Hacía siglos que nadie me llamaba así. Había adelgazado, bastante, pero sin duda era él.
―¿Boliche? ¿Eres tú?
―El mismo.
―Pero, es increíble, ¿desde cuándo no nos veíamos?
―Desde que acabó el instituto. Tú te fuiste a Barcelona, para estudiar en la Universidad. Me alegra que hayas vuelto por Madrid.
―Siento no haberte reconocido, estás tan…
―Cambiado no sería la palabra, con estas pintas y oliendo tan mal. Pero he adelgazado, lo has notado, ¿eh?
―Sí, la verdad es que sí. Y te sienta genial la bufanda.
Boliche la acarició, era realmente fea pero de lana y parecía ser calentita. Hizo el gesto de sentarse a mi lado.
―Lo siento Boliche, debo irme, no sé cómo he podido quedarme dormido… últimamente trabajo demasiado.
Dejé el bocadillo en el banco y me fui del andén sin mirar atrás, sin tan siquiera valorar que estaba haciendo el ridículo; de un andén te vas si has llegado, no si esperas.

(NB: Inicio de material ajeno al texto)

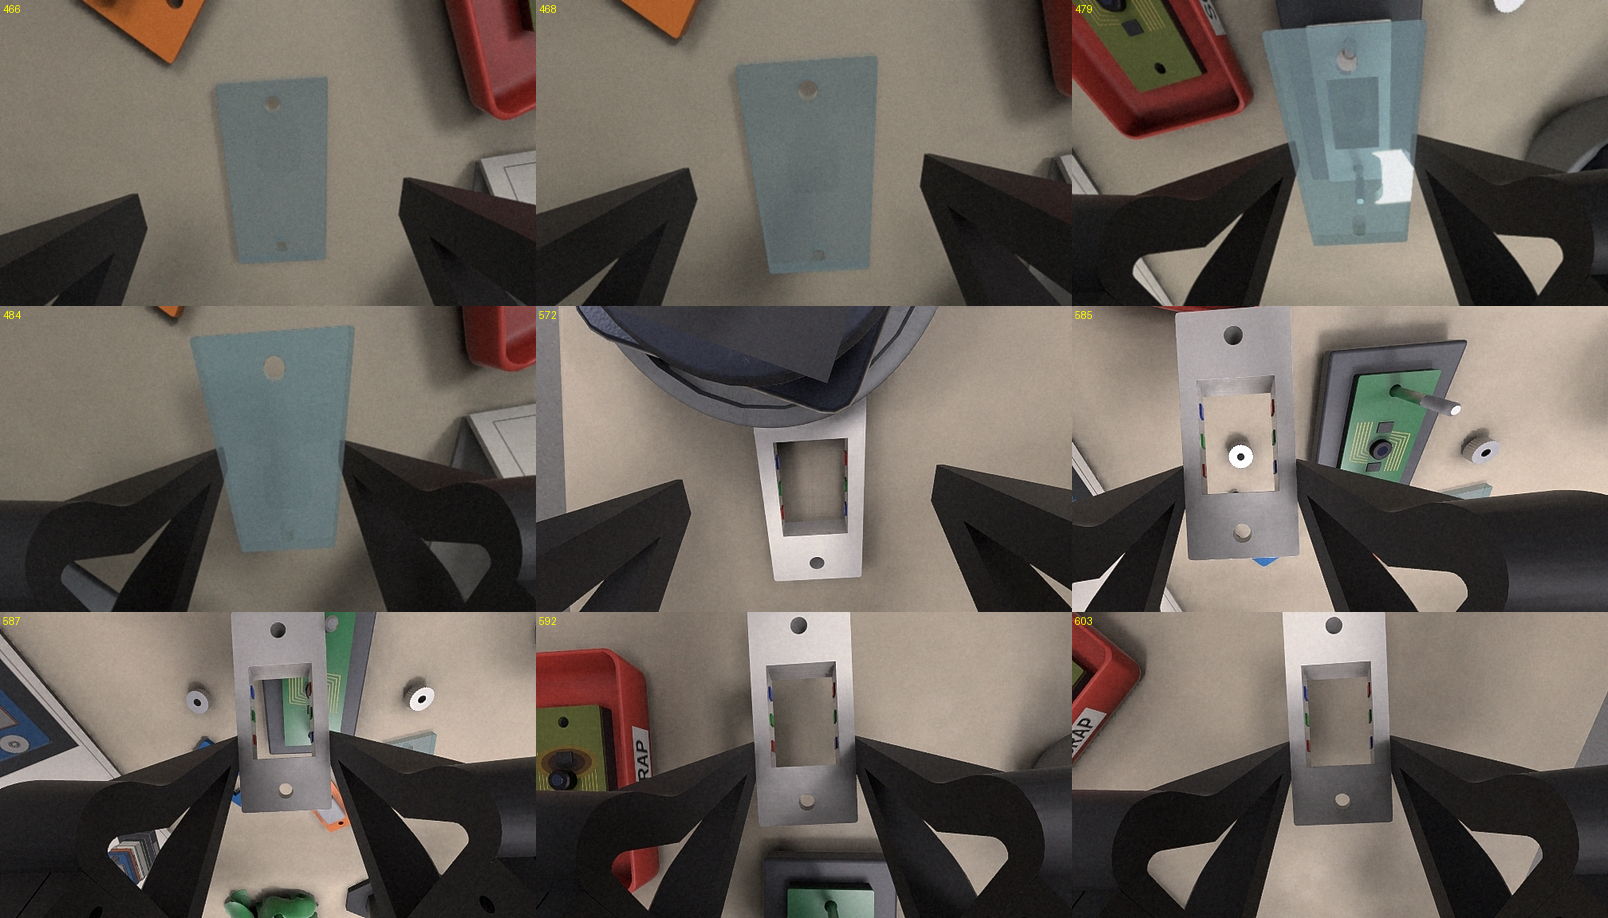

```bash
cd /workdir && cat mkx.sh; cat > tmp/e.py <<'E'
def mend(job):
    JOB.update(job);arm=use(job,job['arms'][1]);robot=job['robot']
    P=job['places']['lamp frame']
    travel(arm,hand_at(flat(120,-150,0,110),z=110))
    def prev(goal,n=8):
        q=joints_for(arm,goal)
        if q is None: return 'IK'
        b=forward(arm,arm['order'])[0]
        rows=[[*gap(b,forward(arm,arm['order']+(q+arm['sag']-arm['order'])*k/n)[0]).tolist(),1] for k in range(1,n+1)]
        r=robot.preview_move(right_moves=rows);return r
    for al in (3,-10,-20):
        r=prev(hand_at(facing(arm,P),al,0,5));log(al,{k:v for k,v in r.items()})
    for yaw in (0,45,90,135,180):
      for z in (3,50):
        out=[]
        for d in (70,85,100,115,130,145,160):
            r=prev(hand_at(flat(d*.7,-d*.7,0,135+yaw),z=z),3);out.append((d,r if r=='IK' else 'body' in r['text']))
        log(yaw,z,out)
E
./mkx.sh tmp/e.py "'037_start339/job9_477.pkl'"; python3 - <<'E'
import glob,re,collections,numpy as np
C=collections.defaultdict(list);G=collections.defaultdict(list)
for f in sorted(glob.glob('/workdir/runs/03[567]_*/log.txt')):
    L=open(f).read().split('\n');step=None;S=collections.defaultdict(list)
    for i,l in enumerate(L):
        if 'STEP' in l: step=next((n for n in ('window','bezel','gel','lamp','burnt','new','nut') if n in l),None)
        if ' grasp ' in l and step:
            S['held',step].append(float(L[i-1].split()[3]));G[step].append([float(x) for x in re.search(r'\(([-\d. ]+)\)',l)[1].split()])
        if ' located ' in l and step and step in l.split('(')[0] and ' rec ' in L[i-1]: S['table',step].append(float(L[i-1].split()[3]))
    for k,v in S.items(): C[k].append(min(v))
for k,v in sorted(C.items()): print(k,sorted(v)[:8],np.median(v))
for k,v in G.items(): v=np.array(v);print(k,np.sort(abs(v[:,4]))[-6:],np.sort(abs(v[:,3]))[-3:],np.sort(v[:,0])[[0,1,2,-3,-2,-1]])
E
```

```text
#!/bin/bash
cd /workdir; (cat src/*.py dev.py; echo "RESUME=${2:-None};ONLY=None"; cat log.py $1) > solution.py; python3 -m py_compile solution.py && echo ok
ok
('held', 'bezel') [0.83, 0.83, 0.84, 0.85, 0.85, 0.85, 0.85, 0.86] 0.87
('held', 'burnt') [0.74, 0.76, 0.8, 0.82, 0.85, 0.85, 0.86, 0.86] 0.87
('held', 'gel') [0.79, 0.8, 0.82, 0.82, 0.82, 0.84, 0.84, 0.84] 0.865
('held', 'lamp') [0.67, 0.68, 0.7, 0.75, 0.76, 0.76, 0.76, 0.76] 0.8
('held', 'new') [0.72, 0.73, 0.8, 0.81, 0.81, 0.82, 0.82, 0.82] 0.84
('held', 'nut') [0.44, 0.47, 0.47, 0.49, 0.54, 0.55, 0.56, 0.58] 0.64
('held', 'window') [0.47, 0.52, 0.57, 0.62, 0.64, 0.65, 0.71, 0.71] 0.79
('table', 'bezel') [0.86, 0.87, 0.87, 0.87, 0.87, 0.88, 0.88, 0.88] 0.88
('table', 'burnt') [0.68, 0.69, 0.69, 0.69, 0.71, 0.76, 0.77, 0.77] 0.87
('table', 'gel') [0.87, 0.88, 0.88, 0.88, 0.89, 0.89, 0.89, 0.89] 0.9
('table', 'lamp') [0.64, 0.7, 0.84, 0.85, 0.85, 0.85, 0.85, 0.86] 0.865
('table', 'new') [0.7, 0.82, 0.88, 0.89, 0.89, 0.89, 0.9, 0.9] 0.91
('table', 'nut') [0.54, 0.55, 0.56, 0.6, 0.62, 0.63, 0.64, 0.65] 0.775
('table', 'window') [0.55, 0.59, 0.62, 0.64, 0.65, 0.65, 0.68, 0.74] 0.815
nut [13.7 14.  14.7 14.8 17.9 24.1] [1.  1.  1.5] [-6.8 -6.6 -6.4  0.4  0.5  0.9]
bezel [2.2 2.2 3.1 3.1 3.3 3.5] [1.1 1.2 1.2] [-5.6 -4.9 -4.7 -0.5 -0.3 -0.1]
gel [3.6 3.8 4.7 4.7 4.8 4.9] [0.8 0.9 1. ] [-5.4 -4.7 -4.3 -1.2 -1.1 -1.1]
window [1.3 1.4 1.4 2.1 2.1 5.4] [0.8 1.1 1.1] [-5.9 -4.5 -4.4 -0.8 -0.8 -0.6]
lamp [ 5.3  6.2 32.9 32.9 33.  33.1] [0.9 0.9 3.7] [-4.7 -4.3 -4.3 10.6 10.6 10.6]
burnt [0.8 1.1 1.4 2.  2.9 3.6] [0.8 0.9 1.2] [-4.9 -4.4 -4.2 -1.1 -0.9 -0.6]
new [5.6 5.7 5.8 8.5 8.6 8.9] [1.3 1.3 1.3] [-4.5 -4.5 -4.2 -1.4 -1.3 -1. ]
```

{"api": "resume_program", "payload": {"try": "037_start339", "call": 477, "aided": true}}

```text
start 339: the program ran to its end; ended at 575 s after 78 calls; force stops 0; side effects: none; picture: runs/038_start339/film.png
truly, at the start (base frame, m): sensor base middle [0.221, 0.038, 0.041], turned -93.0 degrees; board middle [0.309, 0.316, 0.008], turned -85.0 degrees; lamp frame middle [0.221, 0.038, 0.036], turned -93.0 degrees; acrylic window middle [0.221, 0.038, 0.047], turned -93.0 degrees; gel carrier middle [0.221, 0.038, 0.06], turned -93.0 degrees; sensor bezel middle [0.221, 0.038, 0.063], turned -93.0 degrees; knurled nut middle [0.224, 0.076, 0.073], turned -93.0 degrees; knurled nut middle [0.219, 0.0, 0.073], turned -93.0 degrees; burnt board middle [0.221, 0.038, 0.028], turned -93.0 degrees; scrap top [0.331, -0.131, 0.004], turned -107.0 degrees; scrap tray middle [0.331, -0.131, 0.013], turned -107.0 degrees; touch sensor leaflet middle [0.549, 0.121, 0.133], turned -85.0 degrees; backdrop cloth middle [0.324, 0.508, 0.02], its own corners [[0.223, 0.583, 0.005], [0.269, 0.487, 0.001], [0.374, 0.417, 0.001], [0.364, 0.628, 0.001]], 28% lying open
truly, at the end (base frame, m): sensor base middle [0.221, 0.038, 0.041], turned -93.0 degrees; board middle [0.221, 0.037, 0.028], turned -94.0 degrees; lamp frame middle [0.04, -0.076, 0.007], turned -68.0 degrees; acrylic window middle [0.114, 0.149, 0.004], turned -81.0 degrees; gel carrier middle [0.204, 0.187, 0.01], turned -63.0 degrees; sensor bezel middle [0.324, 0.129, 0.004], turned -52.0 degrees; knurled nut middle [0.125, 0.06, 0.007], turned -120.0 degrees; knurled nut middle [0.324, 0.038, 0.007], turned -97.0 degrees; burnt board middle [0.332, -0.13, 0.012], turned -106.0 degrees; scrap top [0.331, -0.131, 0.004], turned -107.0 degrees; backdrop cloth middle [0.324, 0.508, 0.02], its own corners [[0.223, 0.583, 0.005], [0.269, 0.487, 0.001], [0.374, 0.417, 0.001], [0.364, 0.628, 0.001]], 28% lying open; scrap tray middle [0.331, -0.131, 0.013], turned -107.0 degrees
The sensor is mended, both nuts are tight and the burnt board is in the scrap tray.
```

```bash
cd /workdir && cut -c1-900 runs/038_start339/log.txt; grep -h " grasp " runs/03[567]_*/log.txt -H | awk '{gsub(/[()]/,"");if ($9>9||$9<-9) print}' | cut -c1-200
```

Ya en casa fui incapaz de decirle a Luisa que me había encontrado con Boliche, que había adelgazado y que parecía otro, bajo esos harapos y con la barba tan larga. Ni que había dejado expreso el bocadillo de jamón, ni que la bufanda a él no le sentaba tan mal. Ni que al día siguiente volvería a ponerme el traje para ir al metro, no al trabajo, que nos habíamos quedado sin paga doble justo cuando más la necesitábamos. No le dije tampoco que, caminando de regreso a casa, recordé haber visto a Boliche, pidiendo en la entrada del metro o tocando la guitarra. Siempre fue el mejor en la clase de música, tenía un talento innato. No le dije a Luisa tampoco que era la única persona con la que me apetecía estar, la que quizás me entendería. Y a su pregunta de si le había gustado la bufanda al jefe tan solo pude contestar que sí, que mucho.
Relato presentado al concurso Una Navidad diferente, organizado por Zenda e Iberdrola.